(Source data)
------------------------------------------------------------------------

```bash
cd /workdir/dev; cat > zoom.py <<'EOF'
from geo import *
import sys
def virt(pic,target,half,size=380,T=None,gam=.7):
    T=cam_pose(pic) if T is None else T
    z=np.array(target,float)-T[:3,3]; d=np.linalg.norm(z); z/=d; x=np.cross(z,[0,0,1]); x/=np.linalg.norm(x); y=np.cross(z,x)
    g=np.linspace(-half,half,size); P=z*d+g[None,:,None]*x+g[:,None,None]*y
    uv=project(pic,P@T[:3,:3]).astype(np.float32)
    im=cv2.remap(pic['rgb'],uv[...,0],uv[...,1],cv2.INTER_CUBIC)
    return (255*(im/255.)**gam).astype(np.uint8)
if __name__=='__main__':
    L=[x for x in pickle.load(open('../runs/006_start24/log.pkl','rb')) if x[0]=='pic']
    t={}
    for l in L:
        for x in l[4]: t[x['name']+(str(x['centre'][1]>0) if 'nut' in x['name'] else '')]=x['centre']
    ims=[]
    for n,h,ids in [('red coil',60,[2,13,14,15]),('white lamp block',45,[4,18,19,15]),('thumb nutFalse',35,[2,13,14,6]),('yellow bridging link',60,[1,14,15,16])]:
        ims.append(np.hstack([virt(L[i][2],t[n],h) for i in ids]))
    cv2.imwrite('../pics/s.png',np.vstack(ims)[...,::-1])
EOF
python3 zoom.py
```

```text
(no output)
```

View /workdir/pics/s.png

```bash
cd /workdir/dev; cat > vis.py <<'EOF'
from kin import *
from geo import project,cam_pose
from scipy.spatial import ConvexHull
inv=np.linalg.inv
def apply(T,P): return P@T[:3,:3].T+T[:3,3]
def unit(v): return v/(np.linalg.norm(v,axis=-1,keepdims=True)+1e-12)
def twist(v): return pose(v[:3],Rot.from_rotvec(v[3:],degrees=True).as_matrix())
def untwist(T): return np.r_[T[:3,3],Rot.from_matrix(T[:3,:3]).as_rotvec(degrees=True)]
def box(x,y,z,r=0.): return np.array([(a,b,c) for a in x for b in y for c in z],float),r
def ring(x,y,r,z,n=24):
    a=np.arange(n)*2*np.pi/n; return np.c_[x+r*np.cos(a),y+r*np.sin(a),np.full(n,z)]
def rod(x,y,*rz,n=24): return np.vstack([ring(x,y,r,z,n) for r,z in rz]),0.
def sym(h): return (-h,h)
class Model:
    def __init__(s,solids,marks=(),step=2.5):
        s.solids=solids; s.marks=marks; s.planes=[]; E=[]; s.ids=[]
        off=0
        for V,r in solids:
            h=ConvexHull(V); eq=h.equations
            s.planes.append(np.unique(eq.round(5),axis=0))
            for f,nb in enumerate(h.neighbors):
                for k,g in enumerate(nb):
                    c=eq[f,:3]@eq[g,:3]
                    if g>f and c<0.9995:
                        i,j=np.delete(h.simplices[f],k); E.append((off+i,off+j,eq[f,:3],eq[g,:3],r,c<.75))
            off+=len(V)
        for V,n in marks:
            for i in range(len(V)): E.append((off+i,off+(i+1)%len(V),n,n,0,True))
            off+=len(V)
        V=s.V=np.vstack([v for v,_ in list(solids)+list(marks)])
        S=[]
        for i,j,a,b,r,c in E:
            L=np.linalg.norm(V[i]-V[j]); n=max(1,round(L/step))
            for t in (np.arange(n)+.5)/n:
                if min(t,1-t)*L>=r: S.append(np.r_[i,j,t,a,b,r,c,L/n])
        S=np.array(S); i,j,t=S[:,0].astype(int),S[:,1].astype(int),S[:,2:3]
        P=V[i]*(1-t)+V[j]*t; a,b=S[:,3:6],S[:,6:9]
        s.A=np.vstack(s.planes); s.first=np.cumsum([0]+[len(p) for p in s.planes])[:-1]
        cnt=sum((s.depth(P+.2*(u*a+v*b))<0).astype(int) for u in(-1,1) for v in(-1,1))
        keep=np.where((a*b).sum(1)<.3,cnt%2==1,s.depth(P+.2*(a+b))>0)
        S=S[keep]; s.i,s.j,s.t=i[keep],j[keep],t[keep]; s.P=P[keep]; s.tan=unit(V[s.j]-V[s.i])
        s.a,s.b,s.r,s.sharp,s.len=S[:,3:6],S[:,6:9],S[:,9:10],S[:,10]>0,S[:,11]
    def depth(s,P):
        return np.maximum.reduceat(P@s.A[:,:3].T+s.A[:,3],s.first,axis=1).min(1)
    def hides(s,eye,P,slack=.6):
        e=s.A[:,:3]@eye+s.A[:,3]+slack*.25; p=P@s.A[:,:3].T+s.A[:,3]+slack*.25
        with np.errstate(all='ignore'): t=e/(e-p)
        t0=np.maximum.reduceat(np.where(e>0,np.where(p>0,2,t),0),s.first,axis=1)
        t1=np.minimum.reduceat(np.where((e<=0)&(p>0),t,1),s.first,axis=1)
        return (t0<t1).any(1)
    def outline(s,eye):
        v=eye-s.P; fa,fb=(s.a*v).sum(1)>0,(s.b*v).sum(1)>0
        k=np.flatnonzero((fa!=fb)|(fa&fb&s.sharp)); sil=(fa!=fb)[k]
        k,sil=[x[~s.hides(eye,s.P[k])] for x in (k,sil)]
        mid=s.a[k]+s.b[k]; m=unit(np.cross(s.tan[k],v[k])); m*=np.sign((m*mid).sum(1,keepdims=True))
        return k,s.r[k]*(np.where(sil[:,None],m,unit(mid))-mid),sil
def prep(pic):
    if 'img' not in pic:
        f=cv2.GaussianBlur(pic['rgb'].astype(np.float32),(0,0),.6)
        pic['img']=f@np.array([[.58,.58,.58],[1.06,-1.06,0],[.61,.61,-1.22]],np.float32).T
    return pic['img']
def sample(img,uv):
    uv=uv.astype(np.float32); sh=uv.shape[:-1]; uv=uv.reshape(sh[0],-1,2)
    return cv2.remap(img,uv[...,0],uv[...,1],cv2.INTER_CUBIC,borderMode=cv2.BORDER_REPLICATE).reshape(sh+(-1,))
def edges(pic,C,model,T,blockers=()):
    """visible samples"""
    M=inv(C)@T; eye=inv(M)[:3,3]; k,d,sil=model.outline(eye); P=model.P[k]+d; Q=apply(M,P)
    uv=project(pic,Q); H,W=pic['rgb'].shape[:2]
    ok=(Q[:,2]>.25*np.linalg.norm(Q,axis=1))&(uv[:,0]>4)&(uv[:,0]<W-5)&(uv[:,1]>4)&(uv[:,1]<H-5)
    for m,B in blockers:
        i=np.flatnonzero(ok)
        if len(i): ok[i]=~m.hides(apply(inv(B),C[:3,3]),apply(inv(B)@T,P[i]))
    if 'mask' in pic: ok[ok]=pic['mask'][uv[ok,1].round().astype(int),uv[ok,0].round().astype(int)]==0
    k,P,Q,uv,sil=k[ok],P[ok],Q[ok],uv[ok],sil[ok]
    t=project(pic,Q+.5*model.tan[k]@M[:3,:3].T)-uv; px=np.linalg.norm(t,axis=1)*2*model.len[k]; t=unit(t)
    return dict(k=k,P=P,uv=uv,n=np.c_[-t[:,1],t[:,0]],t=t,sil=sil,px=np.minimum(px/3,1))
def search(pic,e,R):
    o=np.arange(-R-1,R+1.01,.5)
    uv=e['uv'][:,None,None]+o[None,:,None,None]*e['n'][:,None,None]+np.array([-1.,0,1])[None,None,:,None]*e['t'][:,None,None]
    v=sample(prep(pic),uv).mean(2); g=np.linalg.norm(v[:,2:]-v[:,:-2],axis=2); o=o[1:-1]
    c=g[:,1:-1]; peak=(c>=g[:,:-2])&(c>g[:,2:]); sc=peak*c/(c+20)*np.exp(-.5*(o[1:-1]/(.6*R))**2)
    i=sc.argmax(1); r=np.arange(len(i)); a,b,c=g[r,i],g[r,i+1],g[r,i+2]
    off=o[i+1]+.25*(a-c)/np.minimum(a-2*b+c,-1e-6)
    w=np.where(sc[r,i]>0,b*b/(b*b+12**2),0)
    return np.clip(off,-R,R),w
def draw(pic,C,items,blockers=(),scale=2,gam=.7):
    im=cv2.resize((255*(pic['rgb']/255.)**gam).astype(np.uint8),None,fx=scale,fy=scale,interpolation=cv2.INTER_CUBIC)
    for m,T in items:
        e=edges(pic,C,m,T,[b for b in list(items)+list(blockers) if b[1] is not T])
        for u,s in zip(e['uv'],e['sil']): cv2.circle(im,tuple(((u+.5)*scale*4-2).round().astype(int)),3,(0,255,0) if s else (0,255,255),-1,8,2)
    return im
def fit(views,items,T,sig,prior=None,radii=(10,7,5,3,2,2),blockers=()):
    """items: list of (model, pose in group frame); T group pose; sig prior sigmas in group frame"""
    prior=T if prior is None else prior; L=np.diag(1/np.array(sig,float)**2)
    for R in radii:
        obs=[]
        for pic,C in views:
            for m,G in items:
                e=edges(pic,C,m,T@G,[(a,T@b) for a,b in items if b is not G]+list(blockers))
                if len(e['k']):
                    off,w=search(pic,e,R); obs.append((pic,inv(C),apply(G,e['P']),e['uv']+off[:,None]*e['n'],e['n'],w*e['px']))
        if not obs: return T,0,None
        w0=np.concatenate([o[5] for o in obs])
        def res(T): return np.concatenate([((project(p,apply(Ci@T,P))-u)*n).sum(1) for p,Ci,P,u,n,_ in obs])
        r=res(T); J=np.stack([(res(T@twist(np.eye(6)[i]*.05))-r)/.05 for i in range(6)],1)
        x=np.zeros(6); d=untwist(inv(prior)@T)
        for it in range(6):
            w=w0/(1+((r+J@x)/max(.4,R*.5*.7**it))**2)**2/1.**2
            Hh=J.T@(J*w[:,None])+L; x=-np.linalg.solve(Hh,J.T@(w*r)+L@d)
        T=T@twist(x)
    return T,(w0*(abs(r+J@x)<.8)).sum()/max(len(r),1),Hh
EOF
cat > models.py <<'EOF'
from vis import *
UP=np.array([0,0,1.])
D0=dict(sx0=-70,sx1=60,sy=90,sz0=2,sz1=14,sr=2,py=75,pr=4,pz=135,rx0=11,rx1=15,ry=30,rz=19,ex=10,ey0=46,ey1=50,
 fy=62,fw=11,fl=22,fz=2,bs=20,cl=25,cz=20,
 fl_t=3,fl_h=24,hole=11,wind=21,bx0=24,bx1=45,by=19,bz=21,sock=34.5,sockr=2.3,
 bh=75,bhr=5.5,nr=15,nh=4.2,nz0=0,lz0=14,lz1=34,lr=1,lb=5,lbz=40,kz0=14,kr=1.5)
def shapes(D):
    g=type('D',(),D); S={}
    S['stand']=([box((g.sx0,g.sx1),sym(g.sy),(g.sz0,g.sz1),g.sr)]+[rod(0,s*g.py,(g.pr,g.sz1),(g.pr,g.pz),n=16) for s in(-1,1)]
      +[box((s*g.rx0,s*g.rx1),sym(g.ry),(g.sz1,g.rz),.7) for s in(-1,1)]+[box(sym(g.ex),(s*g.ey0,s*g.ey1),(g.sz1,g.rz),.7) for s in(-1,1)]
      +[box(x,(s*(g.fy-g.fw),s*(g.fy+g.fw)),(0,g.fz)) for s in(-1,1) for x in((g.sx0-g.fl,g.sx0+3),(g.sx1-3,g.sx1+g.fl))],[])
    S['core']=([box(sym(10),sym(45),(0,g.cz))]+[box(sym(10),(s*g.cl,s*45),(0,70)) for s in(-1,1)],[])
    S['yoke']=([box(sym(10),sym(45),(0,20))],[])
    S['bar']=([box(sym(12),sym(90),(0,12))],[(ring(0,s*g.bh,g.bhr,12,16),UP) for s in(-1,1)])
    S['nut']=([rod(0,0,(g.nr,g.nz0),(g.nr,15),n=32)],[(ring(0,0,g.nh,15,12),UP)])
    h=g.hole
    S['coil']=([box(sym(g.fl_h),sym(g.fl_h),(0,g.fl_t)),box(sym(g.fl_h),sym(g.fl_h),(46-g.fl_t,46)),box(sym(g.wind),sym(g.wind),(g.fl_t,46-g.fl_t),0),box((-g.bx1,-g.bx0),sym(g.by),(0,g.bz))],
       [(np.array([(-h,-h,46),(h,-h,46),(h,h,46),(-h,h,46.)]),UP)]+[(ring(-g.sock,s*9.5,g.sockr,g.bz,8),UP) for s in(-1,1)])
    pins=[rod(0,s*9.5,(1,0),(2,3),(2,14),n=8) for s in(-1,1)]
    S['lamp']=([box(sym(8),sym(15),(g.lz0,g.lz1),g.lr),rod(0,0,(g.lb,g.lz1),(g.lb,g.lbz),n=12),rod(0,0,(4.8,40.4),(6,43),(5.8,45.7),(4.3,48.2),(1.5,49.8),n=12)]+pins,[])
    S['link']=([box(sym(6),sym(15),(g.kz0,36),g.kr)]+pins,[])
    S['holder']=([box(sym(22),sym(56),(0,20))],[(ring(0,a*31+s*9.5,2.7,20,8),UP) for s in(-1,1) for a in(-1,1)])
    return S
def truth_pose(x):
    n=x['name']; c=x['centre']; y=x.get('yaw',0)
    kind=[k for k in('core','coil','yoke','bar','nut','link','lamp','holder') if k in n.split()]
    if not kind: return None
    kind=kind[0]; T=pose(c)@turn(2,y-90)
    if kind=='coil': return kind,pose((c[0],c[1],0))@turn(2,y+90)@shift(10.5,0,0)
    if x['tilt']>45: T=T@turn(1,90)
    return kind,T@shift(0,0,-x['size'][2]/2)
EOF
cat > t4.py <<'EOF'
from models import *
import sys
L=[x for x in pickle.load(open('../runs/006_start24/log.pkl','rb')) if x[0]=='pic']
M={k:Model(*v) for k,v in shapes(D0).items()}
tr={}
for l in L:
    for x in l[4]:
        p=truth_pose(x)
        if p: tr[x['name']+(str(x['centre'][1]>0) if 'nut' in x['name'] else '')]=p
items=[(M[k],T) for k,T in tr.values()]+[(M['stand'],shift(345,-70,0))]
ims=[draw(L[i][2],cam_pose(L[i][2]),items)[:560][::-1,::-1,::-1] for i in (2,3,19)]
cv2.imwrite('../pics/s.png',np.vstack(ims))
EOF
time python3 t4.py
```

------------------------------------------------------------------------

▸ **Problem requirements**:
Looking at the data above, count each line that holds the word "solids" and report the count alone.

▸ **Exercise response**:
4